Pragma is building what it calls a “backend as a service,” providing ready-made infrastructure to developers of online, live service games. And it’s announcing today that it has raised $12 million in Series A funding.

The round was led by David Thacker at Greylock, with participation from Zynga founder Mark Pincus, Oculus founder Nate Mitchell and Cloudera founder Amr Awadallah, along with previous investors Upfront Ventures and Advancit Capital. Amy Chang, who sold her business intelligence startup Accompany to Cisco, is joining Pragma’s board of directors.

Co-founder and CEO Eden Chen told me that where Unity and Unreal have built popular frontend game engines, he and his co-founder Chris Cobb (former engineering lead at Riot Games) are hoping Pragma will fill the void for a “de facto backend game engine.”

And while “many companies tried to do this” over the past decade, Chen suggested that this is the right time to launch the platform, thanks to the continued rise of live service games (like League of Legends) that have to be treated as “living, breathing products,” as well as improved tooling around infrastructure platforms like Amazon Web Services.

Pragma screenshot

Image Credits: Pragma

Pragma is launching a starter kit today designed to allow developers to quickly set up and test game loops. Meanwhile, the broader platform is currently in private beta testing with studios including One More Game (started by started by Pat Wyatt, one of Blizzard’s first employees) and Mitchell’s Mountain Top Studios.

Chen said the platform’s features fall into three broad categories — player accounts/social, game loops (including lobbies and matchmaking) and player/game data. Pragma isn’t building all of this from scratch; in some cases, it’s “acting as the integrator” for other platforms like Discord. Chen also noted that while the team plans to build a fully managed solution in the future, the current version is on-premise: “We’re building an instance of Pragma on the studio’s own infrastructure, [so they can] so they can take our code base and customize it to their own preferences.”
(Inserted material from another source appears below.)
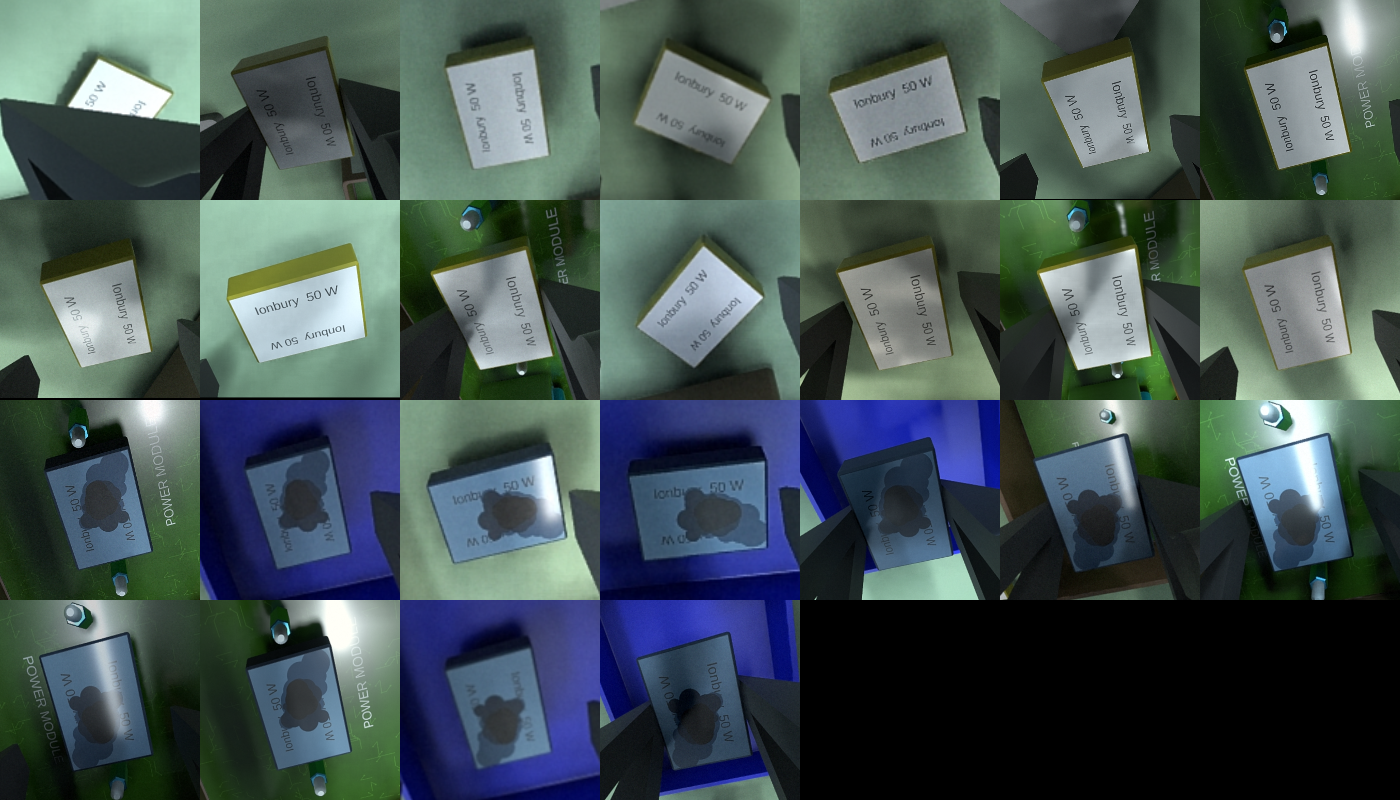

Pragma is initially targeting game studios with about 10 to 50 team members. Eventually, Chen hopes the platform could serve larger studios while also supporting “the democratization of these tools, so that a one- to five-person team can really leverage [them] to launch a networked, online game.”

He added, “The vision for us long term is that we really want to be innovating on the social side, creating social features that improve the game and build stronger connections.”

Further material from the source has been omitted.